HOUSTON (October 25, 2013)

In the fall of 2010, 3rd Battalion 5th Marines, known as 3/5, deployed to the Sangin Valley in the Helmand province of Afghanistan. The valley, dubbed a death trap for the number of lives its battles have claimed, is surrounded by steep inclines covered in lush green poppy plants. Infamous for their use in the production of heroin, the plants served a second, more strategic purpose in the region – abundant coverage for burying large containers full of powerful homemade bombs, known as improvised explosive devices or IEDs.

Memorial Hermann-Texas Medical Center Emergency Medicine physician and United States Navy Reserve Lt. Keith Gates, MD, who was serving as a Battalion Surgeon there at the time, describes these IEDs as a new breed of explosives that were “designed to hit higher, all the way up to the pelvis, rendering a traditional tourniquet useless. Those who were hit would often bleed to death in the field within minutes.” Gates, who is an assistant professor with The University of Texas Health Science Center (UTHealth) Medical School, recognized a gap in medical care of IED injuries and began sketching a new, more versatile tourniquet while still in the field. His vision became the Junctional Emergency Treatment Tool, or JETT, which was recently selected as one of the Top 20 Innovative Products for 2013 by the EMS World Training Conference. UTHealth owns the intellectual property rights to the JETT.

Applied circumferentially around the body like a belt, the JETT can be tightened around the pelvic region to compress fractures in place and apply inward pressure to the area without impeding respiration. The device also includes two pressure pads that can be positioned directly over the vessels supplying the lower extremity, which can be tightened to block blood flow from the femoral arteries of either or both lower limbs, depending on the injury.
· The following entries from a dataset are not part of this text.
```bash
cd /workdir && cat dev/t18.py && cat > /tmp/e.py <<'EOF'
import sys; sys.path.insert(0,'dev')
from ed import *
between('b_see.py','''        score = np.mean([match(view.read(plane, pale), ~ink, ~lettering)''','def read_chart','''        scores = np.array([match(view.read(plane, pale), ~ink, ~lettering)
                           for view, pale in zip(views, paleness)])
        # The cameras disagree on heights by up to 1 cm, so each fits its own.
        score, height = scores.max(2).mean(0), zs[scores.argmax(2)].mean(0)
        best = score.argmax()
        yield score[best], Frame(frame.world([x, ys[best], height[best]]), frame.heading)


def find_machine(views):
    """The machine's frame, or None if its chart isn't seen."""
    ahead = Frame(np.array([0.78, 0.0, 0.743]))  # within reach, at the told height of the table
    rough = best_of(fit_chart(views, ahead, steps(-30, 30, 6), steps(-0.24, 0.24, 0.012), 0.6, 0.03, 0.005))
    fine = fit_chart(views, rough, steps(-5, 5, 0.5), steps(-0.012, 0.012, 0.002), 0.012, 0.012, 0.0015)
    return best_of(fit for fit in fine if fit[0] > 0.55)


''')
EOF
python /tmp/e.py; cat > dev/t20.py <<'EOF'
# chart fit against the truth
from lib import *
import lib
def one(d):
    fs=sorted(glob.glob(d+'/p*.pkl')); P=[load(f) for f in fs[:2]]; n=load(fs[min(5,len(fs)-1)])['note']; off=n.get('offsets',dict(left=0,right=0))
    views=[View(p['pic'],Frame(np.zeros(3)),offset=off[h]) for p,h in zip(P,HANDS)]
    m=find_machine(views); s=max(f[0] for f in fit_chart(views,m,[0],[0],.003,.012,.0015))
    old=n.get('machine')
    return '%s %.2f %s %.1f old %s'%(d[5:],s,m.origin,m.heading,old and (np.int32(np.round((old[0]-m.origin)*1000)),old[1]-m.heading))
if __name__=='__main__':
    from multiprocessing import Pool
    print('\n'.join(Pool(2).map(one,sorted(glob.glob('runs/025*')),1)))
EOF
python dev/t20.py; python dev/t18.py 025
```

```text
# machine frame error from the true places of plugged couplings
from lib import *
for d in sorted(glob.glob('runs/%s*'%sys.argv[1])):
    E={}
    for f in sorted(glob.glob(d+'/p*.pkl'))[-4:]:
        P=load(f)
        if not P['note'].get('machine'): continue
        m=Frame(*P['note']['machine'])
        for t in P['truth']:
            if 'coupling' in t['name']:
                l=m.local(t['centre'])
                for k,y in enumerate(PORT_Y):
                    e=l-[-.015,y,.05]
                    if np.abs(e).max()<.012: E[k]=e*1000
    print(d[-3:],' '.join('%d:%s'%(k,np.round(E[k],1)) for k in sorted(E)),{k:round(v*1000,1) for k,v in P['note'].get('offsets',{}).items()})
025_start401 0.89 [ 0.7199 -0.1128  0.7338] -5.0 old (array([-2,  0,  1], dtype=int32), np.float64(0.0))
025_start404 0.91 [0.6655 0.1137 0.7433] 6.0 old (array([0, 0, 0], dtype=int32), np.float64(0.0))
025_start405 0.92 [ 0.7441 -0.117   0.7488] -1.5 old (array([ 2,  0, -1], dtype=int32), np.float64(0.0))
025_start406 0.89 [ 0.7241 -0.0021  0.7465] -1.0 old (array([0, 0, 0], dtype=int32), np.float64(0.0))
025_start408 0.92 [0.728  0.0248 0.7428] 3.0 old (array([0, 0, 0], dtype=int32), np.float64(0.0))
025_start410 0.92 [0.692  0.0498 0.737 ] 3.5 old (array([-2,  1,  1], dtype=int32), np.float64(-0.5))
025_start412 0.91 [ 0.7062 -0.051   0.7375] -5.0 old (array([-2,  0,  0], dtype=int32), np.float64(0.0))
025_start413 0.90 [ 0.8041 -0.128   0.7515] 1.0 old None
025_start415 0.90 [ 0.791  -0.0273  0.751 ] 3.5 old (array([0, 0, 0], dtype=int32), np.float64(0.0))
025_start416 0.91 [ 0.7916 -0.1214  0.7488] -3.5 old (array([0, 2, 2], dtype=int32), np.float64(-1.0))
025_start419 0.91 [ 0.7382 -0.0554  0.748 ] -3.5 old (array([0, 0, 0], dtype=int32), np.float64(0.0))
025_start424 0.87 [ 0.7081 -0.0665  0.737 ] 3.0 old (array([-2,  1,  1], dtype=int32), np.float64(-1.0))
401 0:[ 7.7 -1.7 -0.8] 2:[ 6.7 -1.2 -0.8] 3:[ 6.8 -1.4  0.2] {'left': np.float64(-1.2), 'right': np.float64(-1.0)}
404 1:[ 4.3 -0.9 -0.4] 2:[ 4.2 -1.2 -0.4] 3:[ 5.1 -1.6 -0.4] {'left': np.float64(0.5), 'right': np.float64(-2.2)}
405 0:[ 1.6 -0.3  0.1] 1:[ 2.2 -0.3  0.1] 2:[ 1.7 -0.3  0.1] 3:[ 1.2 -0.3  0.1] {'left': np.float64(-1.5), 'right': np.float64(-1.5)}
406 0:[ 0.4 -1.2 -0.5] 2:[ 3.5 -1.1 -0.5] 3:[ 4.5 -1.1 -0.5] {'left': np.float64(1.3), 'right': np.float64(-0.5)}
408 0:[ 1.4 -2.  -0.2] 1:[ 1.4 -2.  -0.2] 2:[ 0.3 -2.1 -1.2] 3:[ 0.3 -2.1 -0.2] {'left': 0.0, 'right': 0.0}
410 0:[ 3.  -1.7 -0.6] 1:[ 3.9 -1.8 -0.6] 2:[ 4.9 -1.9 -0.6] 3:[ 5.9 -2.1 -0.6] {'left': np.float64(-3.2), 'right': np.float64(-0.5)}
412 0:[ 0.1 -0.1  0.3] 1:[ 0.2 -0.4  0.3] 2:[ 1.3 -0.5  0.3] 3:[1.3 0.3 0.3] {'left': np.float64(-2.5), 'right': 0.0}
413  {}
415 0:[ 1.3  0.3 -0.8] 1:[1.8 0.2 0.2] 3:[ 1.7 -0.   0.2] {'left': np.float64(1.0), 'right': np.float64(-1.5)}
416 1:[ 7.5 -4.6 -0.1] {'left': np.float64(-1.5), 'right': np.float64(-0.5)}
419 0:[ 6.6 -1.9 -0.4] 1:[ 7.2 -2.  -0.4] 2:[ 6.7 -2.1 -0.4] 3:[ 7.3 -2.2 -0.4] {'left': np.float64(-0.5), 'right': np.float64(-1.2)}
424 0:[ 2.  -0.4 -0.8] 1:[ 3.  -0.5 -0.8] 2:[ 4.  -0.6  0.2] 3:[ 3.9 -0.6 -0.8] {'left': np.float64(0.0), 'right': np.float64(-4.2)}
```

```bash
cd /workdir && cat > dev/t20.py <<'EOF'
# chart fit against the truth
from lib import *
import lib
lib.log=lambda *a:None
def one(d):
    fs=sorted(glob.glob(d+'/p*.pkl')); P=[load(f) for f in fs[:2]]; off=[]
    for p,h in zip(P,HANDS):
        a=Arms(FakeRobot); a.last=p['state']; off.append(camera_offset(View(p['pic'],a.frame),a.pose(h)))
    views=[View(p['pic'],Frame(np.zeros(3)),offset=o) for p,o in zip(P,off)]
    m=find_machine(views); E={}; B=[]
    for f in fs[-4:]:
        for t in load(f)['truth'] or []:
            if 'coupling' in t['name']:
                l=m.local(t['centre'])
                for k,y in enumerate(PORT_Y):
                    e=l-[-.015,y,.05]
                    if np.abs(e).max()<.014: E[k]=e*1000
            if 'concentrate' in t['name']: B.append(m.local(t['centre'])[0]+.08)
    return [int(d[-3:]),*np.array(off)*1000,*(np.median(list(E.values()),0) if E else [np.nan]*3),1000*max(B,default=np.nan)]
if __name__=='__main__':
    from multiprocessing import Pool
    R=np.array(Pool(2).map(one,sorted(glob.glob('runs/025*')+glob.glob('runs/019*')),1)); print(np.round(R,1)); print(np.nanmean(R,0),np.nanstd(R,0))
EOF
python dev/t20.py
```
It is designed to allow for patient movement without dislodging or reducing pressure, which makes it ideal for use in a hostile or pre-hospital environment. Even more, it is compact, lightweight and durable – all necessary components for a device intended to be carried into combat.

Gates collaborated with Col. John B. Holcomb, MD, director of the Texas Trauma Institute at Memorial Hermann-Texas Medical Center and chief of the division of Acute Care Surgery at the UTHealth Medical School to create the prototype. He worked with Andrew R. Burgess, MD, chief of Orthopaedic Trauma Services at the UTHealth Medical School, to help recreate the injuries on cadavers and test the device. A short 18 months after Gates first sent his sketches from Afghanistan, the JETT was officially FDA approved.

“It was a testament to how well the device worked – and how badly it was needed,” Dr. Holcomb said.

The JETT holds incredible promise in the business of saving lives. Already a limited number have been deployed in combat in Afghanistan, and it is now carried on all Memorial Hermann Life Flight helicopters. In June, Life Flight nurse-paramedic Rudy Cabrera, RN, BSN, CFRN, EMT-P applied the JETT on its first civilian patient and it is “without a doubt” according to his doctors, the reason one local Houston man is alive today.